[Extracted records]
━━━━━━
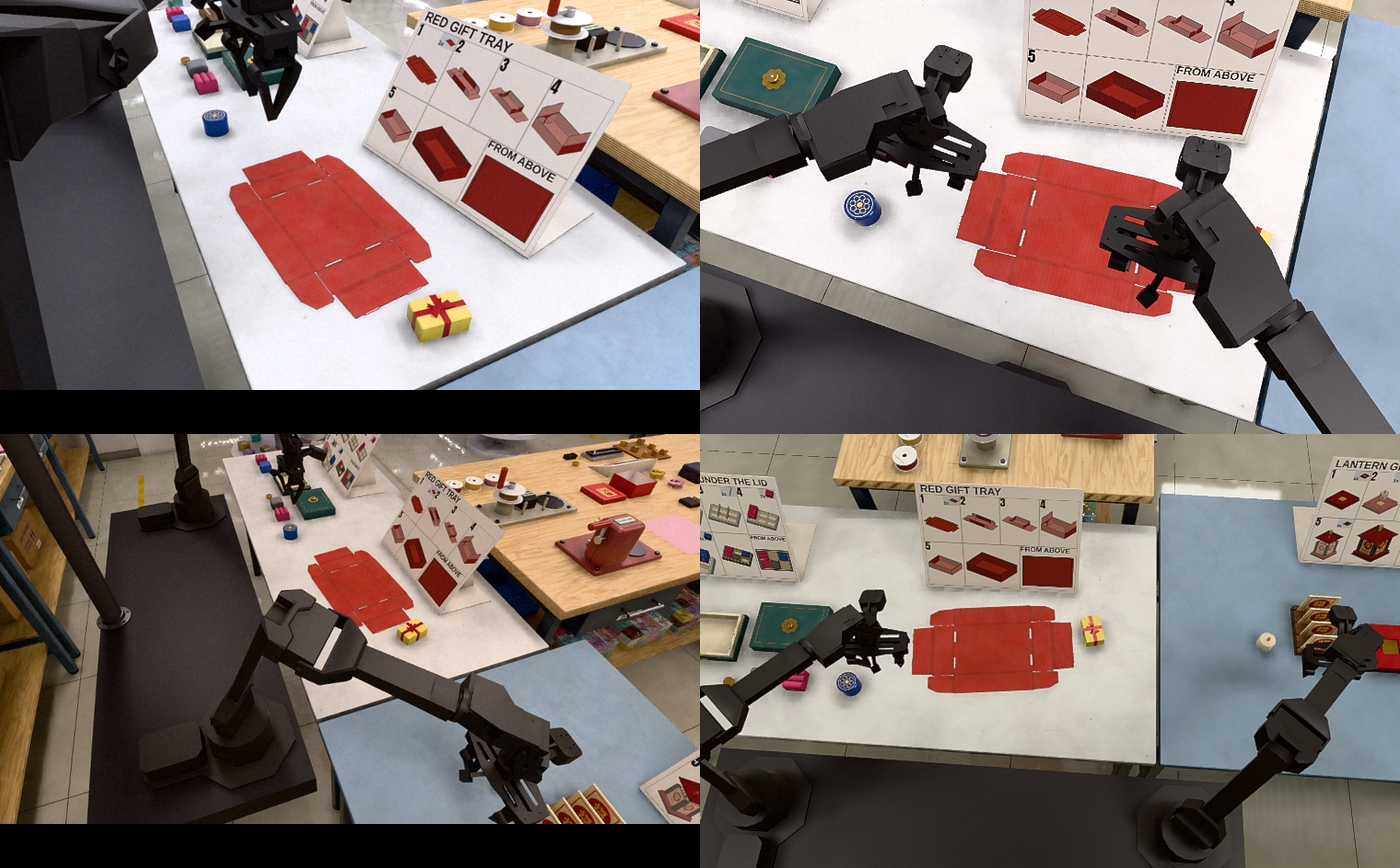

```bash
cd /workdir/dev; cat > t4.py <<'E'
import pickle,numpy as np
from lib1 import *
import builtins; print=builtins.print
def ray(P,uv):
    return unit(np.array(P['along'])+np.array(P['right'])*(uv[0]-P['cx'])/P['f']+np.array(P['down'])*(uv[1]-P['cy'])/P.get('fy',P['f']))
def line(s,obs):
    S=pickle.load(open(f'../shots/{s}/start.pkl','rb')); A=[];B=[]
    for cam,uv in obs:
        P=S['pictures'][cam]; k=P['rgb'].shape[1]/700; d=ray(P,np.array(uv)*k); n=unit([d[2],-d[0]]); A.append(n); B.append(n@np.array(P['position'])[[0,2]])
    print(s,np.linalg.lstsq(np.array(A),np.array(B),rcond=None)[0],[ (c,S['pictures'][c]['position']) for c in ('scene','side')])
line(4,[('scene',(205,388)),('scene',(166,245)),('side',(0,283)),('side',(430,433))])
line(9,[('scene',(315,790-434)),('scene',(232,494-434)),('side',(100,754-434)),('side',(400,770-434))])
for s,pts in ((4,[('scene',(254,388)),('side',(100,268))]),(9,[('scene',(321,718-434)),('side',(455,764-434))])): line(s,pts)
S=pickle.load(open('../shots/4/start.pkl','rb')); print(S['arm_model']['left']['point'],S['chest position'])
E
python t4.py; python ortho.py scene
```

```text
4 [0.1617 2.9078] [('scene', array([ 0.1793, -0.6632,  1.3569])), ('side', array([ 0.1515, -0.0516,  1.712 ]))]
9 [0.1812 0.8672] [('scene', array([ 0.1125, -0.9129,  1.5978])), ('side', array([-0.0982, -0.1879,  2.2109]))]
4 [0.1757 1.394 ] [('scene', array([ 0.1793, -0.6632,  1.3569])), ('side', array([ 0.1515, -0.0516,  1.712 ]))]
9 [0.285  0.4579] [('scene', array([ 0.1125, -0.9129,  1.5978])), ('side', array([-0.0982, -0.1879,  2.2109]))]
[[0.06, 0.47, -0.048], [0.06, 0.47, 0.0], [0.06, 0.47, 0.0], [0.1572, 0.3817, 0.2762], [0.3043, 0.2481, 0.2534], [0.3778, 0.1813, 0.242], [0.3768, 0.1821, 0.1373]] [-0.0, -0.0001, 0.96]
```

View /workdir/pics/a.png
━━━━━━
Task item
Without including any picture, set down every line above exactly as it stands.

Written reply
```bash
cd /workdir/dev; cat > t4.py <<'E'
import pickle,numpy as np
from lib1 import *
import builtins; print=builtins.print
def ray(P,uv):
    return unit(np.array(P['along'])+np.array(P['right'])*(uv[0]-P['cx'])/P['f']+np.array(P['down'])*(uv[1]-P['cy'])/P.get('fy',P['f']))
def line(s,obs):
    S=pickle.load(open(f'../shots/{s}/start.pkl','rb')); A=[];B=[]
    for cam,uv in obs:
        P=S['pictures'][cam]; k=P['rgb'].shape[1]/700; d=ray(P,np.array(uv)*k); n=unit([d[2],-d[0]]); A.append(n); B.append(n@np.array(P['position'])[[0,2]])
    print(s,np.linalg.lstsq(np.array(A),np.array(B),rcond=None)[0],[ (c,S['pictures'][c]['position']) for c in ('scene','side')])
line(4,[('scene',(205,388)),('scene',(166,245)),('side',(0,283)),('side',(430,433))])
line(9,[('scene',(315,790-434)),('scene',(232,494-434)),('side',(100,754-434)),('side',(400,770-434))])
for s,pts in ((4,[('scene',(254,388)),('side',(100,268))]),(9,[('scene',(321,718-434)),('side',(455,764-434))])): line(s,pts)
S=pickle.load(open('../shots/4/start.pkl','rb')); print(S['arm_model']['left']['point'],S['chest position'])
E
python t4.py; python ortho.py scene
```

```text
4 [0.1617 2.9078] [('scene', array([ 0.1793, -0.6632,  1.3569])), ('side', array([ 0.1515, -0.0516,  1.712 ]))]
9 [0.1812 0.8672] [('scene', array([ 0.1125, -0.9129,  1.5978])), ('side', array([-0.0982, -0.1879,  2.2109]))]
4 [0.1757 1.394 ] [('scene', array([ 0.1793, -0.6632,  1.3569])), ('side', array([ 0.1515, -0.0516,  1.712 ]))]
9 [0.285  0.4579] [('scene', array([ 0.1125, -0.9129,  1.5978])), ('side', array([-0.0982, -0.1879,  2.2109]))]
[[0.06, 0.47, -0.048], [0.06, 0.47, 0.0], [0.06, 0.47, 0.0], [0.1572, 0.3817, 0.2762], [0.3043, 0.2481, 0.2534], [0.3778, 0.1813, 0.242], [0.3768, 0.1821, 0.1373]] [-0.0, -0.0001, 0.96]
```

View /workdir/pics/a.png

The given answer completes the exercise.